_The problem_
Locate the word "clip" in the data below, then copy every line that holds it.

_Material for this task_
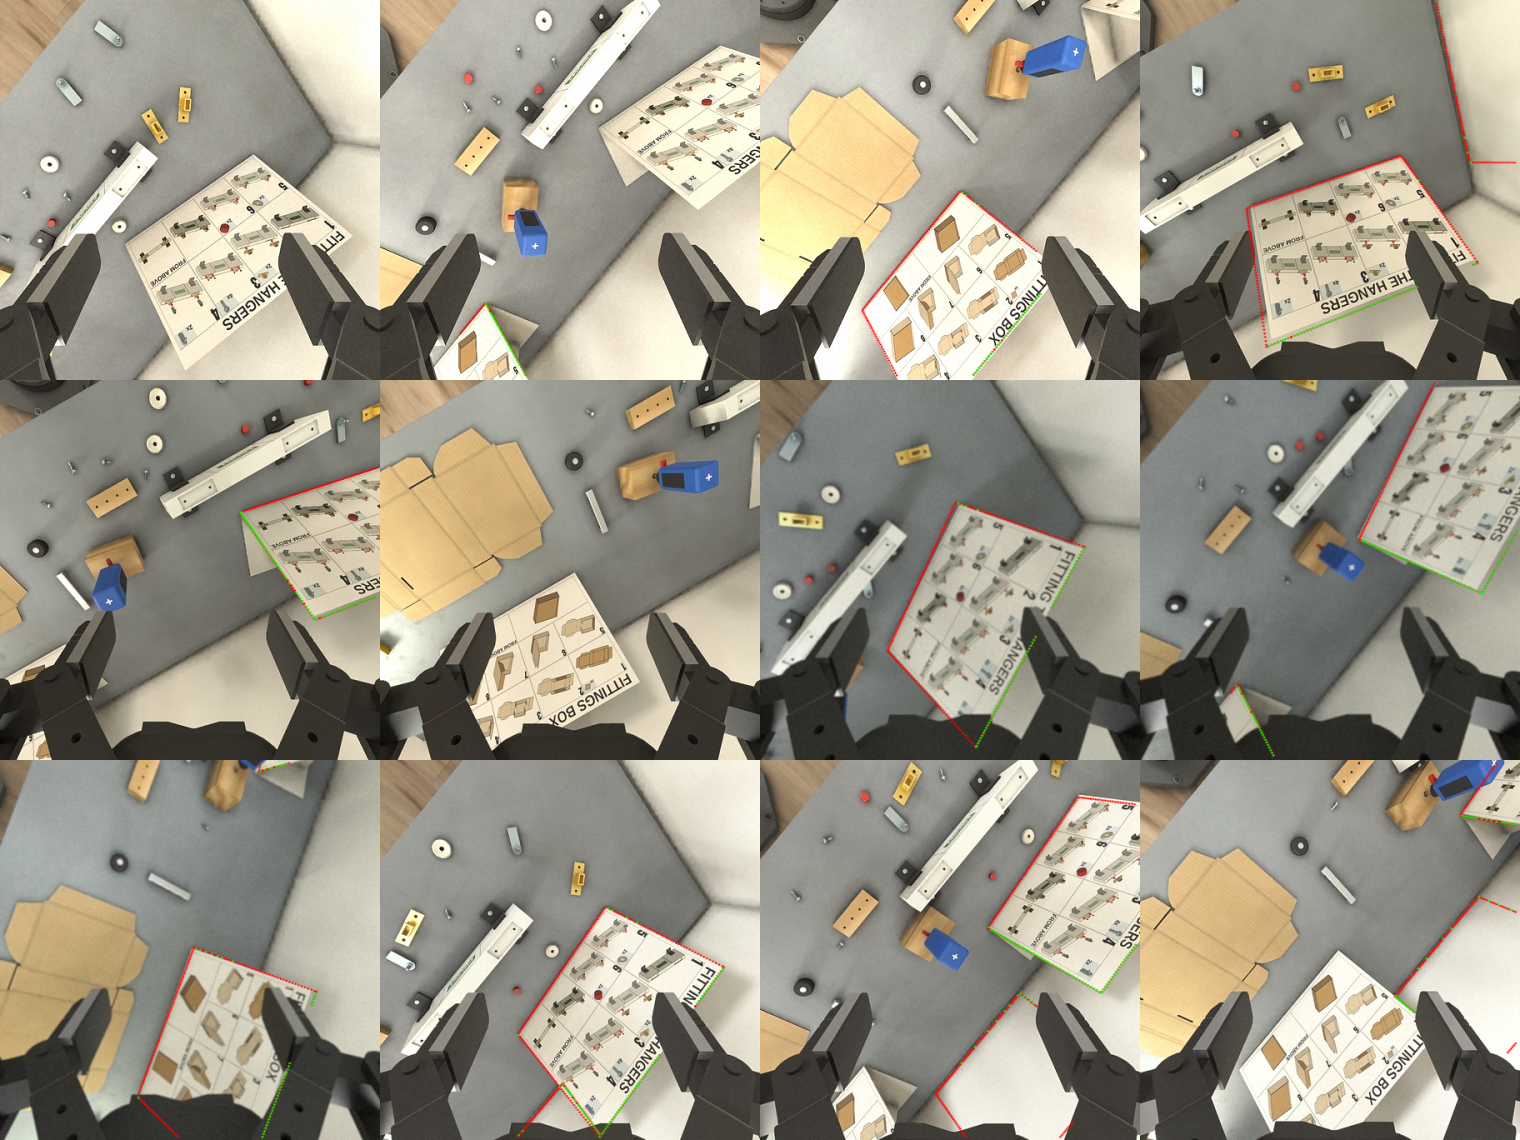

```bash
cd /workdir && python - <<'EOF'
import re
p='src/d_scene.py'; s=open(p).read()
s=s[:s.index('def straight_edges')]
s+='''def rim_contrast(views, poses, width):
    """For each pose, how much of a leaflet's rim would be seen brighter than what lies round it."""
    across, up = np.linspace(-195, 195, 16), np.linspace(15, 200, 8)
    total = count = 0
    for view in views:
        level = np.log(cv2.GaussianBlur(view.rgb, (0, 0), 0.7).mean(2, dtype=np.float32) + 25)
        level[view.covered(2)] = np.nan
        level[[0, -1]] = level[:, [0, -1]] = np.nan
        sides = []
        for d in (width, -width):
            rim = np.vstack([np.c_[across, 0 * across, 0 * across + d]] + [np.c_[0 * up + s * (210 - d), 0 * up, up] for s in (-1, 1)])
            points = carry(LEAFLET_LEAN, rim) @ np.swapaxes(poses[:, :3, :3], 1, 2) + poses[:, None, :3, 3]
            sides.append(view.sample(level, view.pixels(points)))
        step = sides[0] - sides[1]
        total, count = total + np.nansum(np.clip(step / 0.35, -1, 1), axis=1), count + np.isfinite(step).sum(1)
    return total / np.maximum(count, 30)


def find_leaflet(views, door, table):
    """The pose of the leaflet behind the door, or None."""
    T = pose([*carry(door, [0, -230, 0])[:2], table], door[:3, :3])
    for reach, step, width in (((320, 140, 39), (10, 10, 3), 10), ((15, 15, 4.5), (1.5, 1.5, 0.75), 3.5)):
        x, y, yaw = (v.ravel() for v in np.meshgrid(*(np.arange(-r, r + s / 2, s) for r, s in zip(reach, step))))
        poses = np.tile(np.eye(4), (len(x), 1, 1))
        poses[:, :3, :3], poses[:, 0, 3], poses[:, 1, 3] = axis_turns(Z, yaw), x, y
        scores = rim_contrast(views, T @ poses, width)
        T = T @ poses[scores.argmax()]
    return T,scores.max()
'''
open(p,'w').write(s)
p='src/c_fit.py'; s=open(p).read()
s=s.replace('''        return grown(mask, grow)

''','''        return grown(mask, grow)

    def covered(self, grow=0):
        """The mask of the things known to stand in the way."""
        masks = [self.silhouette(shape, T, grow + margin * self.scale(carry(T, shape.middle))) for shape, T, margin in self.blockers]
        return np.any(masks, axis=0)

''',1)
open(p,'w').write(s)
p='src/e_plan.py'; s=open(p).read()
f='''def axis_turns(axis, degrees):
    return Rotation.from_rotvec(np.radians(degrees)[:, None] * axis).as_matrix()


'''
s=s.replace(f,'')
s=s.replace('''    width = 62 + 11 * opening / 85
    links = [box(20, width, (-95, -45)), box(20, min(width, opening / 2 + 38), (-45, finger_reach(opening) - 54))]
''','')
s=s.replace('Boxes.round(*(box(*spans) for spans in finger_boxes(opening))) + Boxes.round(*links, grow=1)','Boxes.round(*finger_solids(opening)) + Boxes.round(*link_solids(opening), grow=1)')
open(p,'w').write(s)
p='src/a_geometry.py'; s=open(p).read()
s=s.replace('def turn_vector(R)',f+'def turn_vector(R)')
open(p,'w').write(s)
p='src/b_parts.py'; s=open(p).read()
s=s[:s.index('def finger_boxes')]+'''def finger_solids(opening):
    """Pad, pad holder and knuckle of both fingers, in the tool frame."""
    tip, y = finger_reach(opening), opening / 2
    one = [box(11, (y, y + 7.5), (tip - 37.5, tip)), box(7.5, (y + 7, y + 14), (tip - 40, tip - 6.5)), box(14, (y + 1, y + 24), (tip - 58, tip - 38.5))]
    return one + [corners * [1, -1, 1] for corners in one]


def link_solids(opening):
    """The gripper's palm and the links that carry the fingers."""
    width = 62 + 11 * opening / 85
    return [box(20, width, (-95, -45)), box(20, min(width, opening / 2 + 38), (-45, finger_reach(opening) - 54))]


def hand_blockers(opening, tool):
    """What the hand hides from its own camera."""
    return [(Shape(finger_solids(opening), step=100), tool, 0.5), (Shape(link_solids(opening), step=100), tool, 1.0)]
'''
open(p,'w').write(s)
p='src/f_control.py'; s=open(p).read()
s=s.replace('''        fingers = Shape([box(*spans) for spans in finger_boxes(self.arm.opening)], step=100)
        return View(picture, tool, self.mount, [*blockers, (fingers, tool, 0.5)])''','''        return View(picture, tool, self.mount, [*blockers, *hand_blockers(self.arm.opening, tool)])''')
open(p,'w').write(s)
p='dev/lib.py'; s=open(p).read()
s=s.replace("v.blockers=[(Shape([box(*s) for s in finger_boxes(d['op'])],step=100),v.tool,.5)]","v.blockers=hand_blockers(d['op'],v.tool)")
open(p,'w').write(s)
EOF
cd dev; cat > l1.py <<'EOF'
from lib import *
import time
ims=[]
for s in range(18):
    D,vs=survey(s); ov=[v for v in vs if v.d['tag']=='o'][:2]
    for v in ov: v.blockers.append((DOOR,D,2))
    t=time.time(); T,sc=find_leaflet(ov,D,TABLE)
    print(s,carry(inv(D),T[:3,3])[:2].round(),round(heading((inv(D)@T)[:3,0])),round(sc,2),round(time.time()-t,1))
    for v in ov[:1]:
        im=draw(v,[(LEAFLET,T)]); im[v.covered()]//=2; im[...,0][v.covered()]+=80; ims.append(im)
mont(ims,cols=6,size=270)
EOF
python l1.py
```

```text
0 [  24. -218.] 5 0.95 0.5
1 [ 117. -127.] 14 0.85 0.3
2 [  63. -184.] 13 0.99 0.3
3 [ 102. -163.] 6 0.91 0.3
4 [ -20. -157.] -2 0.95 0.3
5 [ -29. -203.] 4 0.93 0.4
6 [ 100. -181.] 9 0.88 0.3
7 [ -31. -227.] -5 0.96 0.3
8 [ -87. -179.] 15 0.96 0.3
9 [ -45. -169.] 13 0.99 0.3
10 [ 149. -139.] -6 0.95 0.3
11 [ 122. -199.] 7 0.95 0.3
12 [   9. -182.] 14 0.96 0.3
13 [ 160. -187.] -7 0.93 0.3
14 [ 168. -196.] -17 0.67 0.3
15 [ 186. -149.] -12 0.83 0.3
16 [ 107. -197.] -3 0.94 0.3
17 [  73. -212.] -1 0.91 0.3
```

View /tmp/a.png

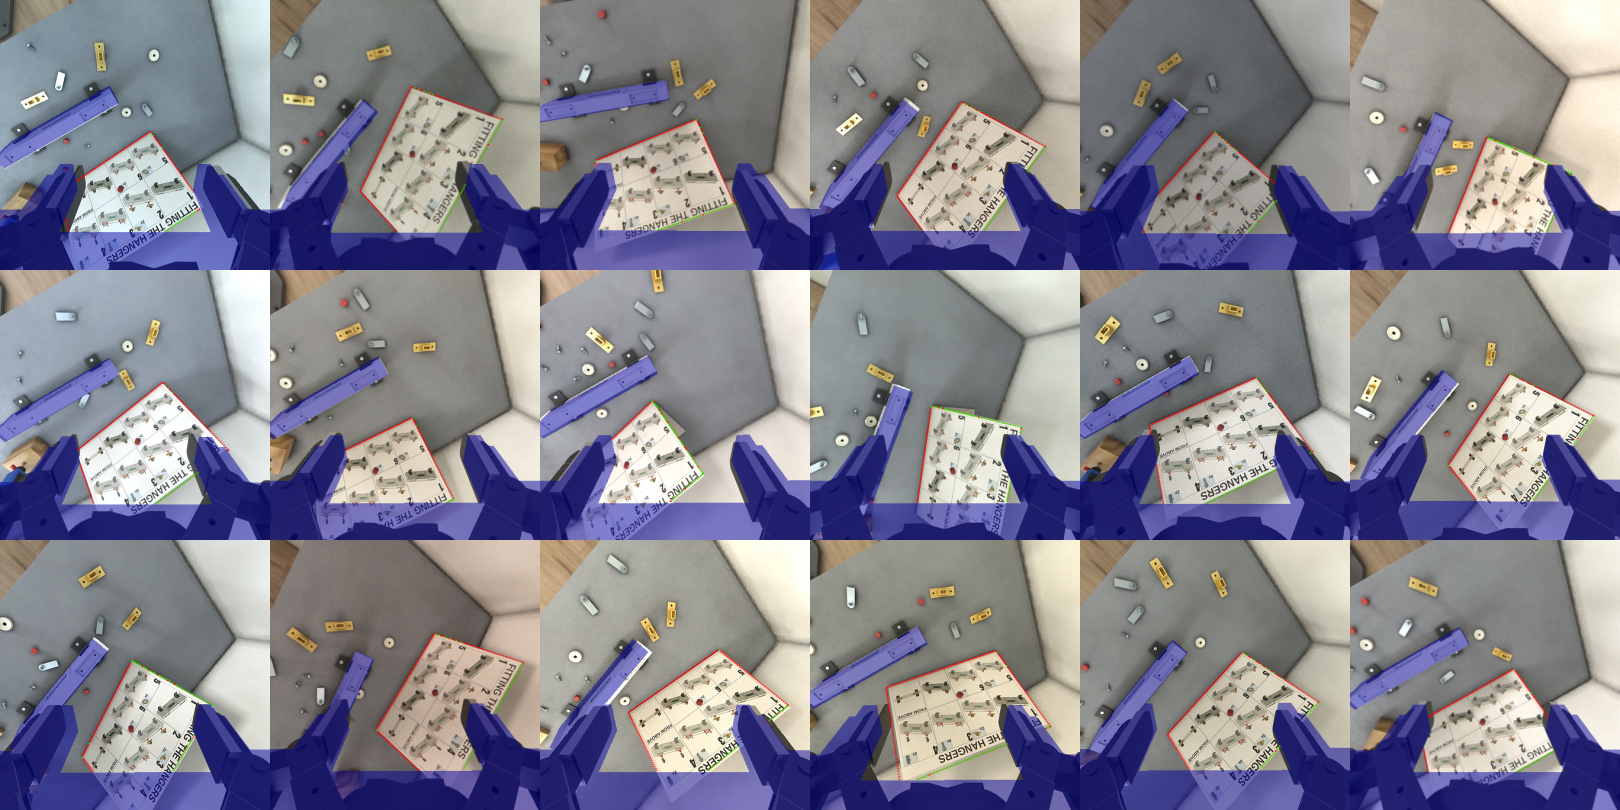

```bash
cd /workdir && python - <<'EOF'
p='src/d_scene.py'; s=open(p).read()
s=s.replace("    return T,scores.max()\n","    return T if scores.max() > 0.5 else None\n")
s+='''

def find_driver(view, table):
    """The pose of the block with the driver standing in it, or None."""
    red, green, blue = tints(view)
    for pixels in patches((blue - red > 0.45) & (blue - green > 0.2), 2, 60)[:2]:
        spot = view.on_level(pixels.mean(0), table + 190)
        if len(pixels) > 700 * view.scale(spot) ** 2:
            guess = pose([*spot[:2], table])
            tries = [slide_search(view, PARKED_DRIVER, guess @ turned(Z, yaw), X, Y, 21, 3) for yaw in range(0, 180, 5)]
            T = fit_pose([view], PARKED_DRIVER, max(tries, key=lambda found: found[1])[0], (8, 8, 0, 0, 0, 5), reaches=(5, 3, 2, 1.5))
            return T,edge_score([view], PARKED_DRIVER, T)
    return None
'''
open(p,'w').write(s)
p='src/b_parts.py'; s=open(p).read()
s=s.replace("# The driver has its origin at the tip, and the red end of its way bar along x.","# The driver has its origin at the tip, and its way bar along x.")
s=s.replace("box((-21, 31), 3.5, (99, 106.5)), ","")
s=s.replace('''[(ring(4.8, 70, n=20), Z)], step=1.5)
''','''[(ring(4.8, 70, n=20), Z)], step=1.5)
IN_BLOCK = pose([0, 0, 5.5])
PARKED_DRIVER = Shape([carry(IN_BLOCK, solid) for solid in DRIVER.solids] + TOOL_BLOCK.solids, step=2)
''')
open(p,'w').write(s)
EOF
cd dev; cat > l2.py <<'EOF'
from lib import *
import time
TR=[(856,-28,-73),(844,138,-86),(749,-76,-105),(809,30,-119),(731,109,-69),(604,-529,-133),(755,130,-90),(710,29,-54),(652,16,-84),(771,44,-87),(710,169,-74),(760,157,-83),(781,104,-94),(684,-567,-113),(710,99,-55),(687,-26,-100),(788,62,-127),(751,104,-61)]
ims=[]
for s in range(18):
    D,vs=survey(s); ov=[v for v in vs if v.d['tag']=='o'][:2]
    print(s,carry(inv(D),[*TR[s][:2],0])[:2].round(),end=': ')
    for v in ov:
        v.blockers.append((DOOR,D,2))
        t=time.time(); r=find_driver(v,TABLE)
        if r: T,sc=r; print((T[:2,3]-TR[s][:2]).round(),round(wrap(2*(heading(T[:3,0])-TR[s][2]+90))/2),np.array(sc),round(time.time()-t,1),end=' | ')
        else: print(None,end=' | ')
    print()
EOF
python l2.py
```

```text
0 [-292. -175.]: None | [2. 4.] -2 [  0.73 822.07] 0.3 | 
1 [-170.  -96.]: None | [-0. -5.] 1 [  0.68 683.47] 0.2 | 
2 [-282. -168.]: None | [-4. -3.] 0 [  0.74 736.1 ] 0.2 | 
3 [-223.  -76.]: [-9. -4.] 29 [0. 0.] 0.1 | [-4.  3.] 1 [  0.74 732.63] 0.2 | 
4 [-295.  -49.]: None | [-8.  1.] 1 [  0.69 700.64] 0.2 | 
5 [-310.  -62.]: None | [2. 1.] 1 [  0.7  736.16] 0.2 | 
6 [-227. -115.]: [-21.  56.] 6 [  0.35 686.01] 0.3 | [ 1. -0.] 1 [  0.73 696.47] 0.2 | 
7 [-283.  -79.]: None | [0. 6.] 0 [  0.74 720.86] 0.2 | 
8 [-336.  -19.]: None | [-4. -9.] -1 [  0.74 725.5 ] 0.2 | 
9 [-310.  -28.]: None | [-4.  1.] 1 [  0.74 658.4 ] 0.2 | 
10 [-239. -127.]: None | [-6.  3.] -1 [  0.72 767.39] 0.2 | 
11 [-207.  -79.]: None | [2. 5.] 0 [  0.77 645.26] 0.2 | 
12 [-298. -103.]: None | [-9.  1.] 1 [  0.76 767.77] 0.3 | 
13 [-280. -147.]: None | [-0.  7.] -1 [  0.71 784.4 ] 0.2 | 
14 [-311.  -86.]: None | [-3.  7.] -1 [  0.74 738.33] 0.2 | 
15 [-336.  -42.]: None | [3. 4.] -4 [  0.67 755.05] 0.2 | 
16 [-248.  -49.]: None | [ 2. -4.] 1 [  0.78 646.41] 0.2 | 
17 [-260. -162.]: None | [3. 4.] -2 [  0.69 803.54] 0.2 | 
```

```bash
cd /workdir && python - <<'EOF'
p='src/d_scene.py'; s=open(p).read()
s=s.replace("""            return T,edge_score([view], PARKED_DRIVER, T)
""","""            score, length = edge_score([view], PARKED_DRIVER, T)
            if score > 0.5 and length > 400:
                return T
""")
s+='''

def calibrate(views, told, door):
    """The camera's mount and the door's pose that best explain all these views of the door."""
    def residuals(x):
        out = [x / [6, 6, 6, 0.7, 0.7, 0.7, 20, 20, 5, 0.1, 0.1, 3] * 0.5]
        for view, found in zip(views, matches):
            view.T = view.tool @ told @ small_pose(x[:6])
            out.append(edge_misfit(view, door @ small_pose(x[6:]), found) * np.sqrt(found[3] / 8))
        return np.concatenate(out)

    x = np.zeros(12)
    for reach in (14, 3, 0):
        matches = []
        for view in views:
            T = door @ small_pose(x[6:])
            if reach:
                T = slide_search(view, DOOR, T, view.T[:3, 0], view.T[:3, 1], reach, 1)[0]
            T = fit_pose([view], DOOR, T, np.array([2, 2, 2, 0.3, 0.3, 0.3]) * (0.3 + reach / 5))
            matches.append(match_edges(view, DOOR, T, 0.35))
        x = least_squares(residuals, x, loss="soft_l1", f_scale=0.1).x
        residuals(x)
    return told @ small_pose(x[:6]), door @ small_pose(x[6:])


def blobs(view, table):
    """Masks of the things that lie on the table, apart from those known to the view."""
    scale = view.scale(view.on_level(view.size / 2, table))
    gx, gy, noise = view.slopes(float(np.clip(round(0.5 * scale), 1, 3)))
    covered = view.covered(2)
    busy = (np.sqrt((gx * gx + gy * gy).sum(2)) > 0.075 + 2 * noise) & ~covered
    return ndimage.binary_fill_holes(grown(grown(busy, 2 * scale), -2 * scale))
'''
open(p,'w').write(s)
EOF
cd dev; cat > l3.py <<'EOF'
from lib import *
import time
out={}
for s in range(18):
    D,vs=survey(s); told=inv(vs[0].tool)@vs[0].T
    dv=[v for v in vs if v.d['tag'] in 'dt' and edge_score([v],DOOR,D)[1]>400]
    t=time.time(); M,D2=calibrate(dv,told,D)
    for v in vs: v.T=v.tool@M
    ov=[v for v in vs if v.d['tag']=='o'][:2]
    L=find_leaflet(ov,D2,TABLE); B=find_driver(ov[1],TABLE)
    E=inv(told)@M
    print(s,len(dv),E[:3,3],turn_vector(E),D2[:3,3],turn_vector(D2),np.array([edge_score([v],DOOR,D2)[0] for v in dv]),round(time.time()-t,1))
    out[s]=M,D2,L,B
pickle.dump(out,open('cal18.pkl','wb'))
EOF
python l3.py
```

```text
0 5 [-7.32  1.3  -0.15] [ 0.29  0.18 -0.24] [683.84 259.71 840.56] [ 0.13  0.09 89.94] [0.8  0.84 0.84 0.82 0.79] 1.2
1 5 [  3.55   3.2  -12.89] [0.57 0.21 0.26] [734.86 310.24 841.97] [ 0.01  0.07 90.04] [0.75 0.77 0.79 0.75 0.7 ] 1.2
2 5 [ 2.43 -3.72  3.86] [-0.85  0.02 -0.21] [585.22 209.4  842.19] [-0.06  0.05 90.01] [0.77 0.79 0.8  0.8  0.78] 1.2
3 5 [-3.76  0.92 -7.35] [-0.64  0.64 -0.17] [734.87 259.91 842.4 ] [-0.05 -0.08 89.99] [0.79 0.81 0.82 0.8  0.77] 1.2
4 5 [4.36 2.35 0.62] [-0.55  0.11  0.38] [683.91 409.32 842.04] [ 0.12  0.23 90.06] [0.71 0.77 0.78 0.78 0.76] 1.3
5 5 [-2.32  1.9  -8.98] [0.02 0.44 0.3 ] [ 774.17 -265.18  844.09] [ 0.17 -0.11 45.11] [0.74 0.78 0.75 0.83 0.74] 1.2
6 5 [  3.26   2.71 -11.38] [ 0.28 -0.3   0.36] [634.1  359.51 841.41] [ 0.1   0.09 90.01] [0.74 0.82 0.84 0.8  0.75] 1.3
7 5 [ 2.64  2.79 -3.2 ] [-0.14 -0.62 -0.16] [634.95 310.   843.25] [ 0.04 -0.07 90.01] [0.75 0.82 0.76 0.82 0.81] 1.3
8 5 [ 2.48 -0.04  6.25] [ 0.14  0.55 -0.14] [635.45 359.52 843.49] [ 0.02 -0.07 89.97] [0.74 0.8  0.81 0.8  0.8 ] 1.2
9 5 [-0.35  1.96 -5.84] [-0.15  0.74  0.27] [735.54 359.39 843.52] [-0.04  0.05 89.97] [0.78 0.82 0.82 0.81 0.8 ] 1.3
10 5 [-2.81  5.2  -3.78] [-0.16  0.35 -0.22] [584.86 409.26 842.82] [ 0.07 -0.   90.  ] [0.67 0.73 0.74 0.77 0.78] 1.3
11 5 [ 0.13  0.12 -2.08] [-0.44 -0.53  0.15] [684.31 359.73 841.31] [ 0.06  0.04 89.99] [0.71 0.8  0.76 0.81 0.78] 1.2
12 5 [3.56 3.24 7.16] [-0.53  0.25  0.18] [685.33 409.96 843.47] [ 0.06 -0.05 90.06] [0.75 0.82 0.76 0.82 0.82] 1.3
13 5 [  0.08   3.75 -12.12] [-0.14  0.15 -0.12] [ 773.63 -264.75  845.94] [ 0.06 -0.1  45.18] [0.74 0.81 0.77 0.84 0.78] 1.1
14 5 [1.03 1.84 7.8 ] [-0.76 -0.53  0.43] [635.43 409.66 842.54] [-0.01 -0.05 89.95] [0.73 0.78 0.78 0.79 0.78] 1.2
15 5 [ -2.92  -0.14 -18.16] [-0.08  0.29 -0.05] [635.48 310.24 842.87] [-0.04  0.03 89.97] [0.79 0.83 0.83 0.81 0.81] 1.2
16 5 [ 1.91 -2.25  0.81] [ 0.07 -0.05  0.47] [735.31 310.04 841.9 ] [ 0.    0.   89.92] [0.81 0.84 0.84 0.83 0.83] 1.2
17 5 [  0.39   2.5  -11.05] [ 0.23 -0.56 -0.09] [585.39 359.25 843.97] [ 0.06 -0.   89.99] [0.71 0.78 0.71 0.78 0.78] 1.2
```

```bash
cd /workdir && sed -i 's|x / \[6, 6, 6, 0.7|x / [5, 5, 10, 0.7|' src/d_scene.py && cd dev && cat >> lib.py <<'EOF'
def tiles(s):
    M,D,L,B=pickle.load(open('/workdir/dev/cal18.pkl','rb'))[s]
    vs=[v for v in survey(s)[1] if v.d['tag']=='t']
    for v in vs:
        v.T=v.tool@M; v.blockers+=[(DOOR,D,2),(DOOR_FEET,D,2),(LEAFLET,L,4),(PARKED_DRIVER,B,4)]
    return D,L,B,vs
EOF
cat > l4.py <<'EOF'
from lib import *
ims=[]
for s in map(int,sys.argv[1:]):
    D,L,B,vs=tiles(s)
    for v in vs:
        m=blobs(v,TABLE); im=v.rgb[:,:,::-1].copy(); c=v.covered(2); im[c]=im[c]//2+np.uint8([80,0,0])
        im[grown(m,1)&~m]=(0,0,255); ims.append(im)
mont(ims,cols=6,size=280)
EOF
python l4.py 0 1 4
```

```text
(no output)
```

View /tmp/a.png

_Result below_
        total, count = total + np.nansum(np.clip(step / 0.35, -1, 1), axis=1), count + np.isfinite(step).sum(1)
    gx, gy, noise = view.slopes(float(np.clip(round(0.5 * scale), 1, 3)))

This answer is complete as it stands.